Le tableau clinique en psychiatrie « est toujours très imprégné par la réalité », explique le docteur Beaucousin, déjà confrontée à ce type de « bouffées délirantes » lors des attentats jihadistes meurtriers de 2015 dans le pays.

Afin d’avoir une analyse scientifique de ce phénomène qui semble toucher principalement les 18-35 ans, l’hôpital de Ville-Evrard a lancé une étude d’« évaluation clinique du confinement », pilotée par le docteur Dominique Januel.

« Une hausse des bouffées délirantes aiguës, ce n’est pas forcément surprenant, tout est possible en psychiatrie! Mais pourquoi chez les jeunes? », s’interroge le médecin. La bonne nouvelle, dit-elle, « c’est que cela semble se résoudre assez vite ».
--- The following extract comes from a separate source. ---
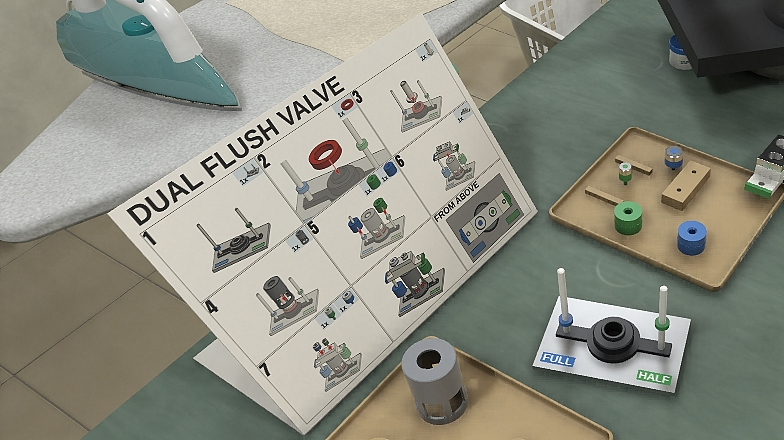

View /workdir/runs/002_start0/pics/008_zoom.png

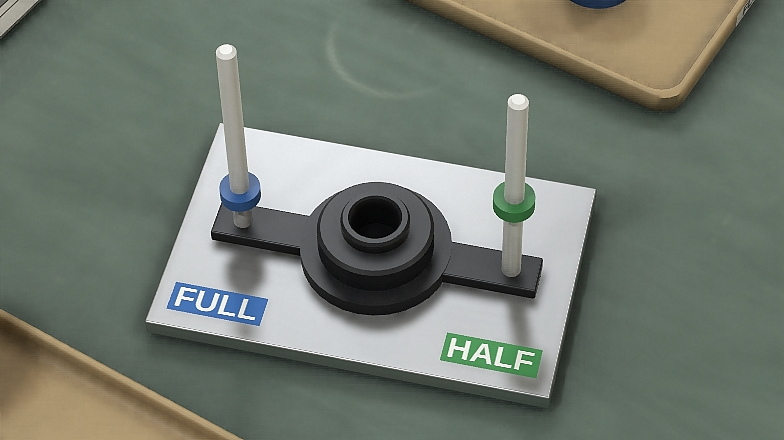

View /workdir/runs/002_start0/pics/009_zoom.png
A Aubervilliers, les psychiatres pensent déjà à la « clinique de la deuxième vague », celle du dé-confinement et de la crise économique qui vient. Une inquiétude partagée par les professionnels de la santé mentale dans l’ensemble des pays touchés par la pandémie, où les études montrent une hausse de l’anxiété et de la dépression.